“Sejarah lama itu tidak boleh terulang lagi, jadi jangan ekspor bahan mentah, jadi tolong diingatkan pemimpin ke depan jangan ekspor bahan mentah, rakyat harus berani mengingatkan mengenai itu,” ujar Presiden dalam sambutannya pada acara Pengukuhan Kepengurusan Dewan Pimpinan Pusat (DPP) dan Peresmian Pembukaan Rapat Kerja Nasional (Rakernas) Gerakan Angkatan Muda Kristen Indonesia (GAMKI), yang digelar di Lapangan Benteng, Kota Medan, Provinsi Sumatra Utara, dilansir dari laman presidenri.go.id, Minggu, 20 Agustus 2023.
Sebelumnya, Jokowi menyebut ekspor bahan mentah yang dilakukan oleh Indonesia telah berlangsung sejak zaman VOC Belanda, yakni sudah lebih dari 400 tahun. Ia pun menilai hal tersebut tidak memberikan nilai lebih terhadap Indonesia.
“Sudah lebih dari 400 tahun kita ini selalu mengekspor bahan mentah, sejak VOC, kirim bahan mentah, kirim bahan mentah. Ya kita dapat, dapat uang tapi sangat kecil sekali,” ujar dia.
Baca juga: Presiden: Keuntungan Hilirisasi Nikel Capai Rp510 T |
Selain itu, Kepala Negara itu juga memaparkan kejadian serupa juga terjadi pada 1970 dan 1980, saat komoditas yang dimiliki banyak oleh Indonesia tidak memberikan nilai tambah bagi penerimaan negara.
“Dulu Indonesia ini pernah booming minyak pada 70-an, tapi kita tidak mendapatkan nilai tambah dari sana.
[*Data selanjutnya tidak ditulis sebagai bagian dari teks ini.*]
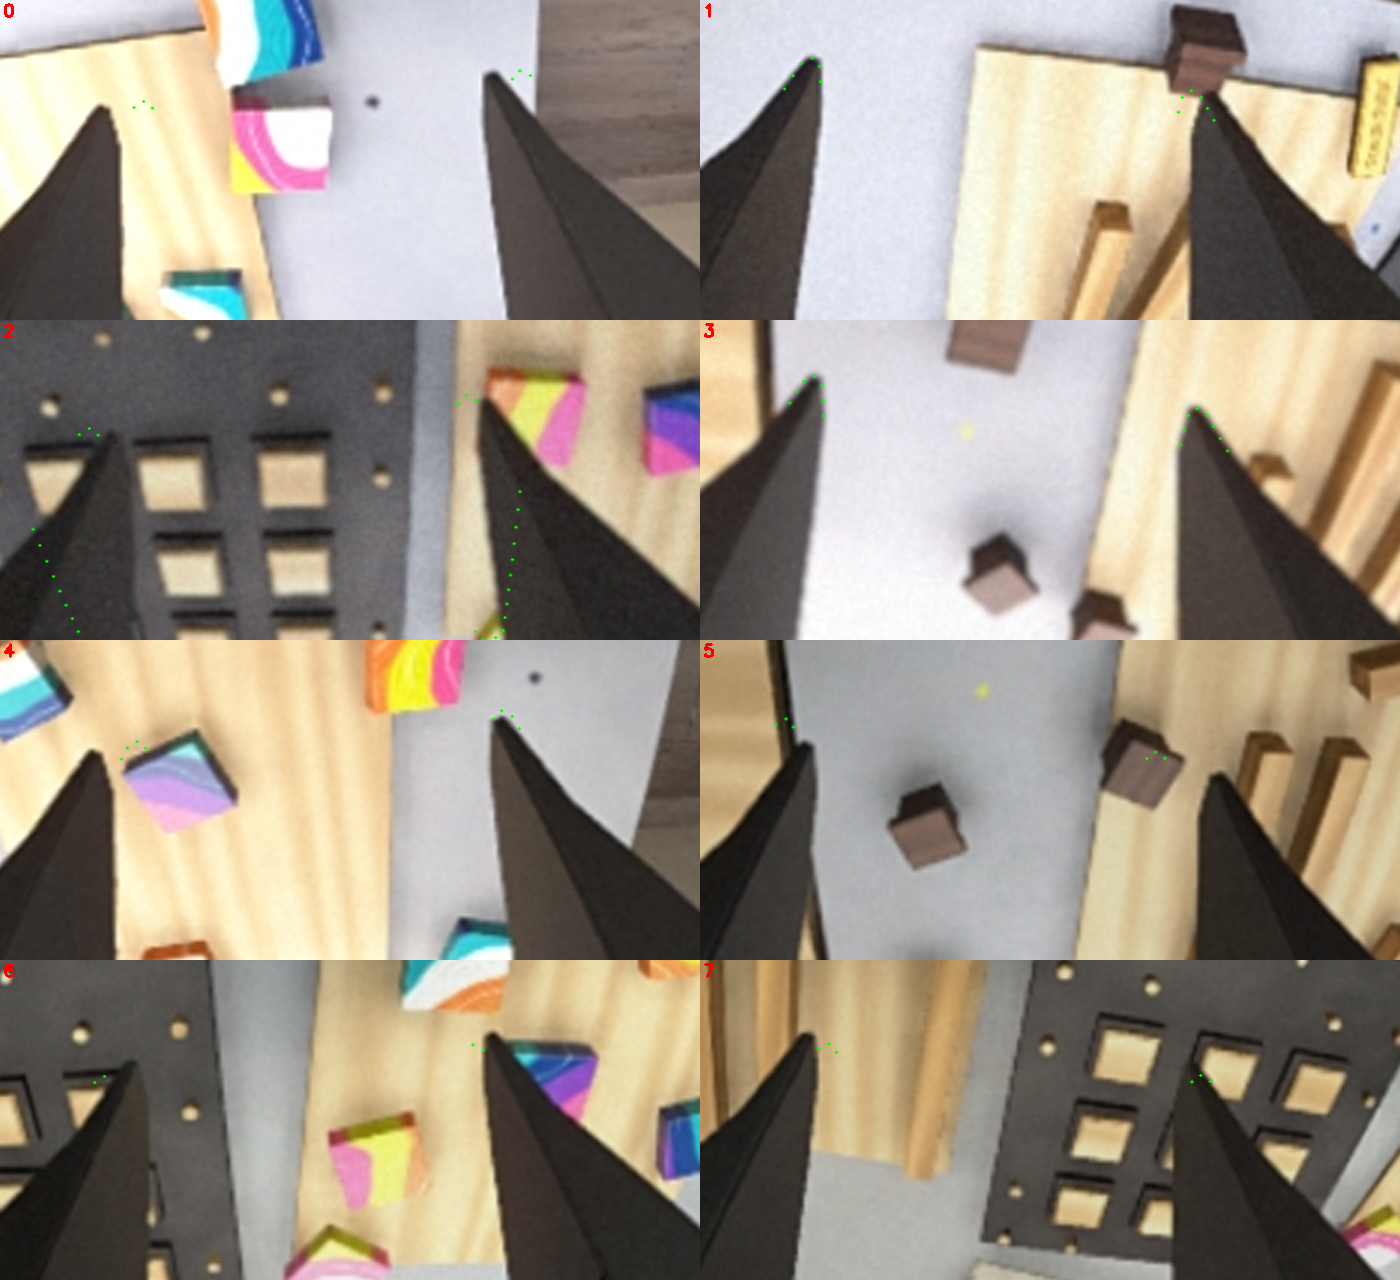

Pada 80-an saya ingat kita ini pernah booming kayu, hutan banyak yang dibabat tapi kita juga tidak mendapatkan nilai tambah dari sana,” jelas dia.
Pemerintah terus menggaungkan program hilirisasi
Oleh karenanya, saat ini pemerintah terus menggaungkan program hilirisasi untuk memberikan nilai tambah terhadap penghasilan negara. Jokowi pun memberikan contoh nyata dalam hal tersebut yakni nilai ekspor yang melompat setelah memberhentikan ekspor nikel mentah.“Saya berikan contoh saja nikel, ini sering saya sampaikan waktu ekspor bahan mentah ini sebelum 2020, waktu ekspor bahan mentah kita setahun itu hanya dapat kira-kira USD2,1 miliar, artinya hanya kurang lebih Rp32 triliun, begitu dihilirisasi, diindustrialisasi menjadi USD33,8 miliar, dari Rp32 triliun menjadi Rp510 triliun kurang lebih, lompatannya berapa kali?" ungkap dia.
Lebih lanjut, Kepala Negara menjelaskan dari lompatan tersebut tentunya berdampak terhadap negara, baik dari segi penerimaan negara hingga pembukaan lapangan kerja.
“Sebelum hilirisasi kesempatan kerja, pembukaan lapangan kerja ada di negara lain, setelah hiliriasi lapangan kerja terbuka di dalam negeri. Karena, negara dari nikel itu sekali lagi dapat PPN, Pajak Pertambahan Nilai, dapat PPH perusahaan, dapat PPH karyawan, dapat royalti, dapat penerimaan negara bukan pajak, dapat bea ekspor,” ucap dia.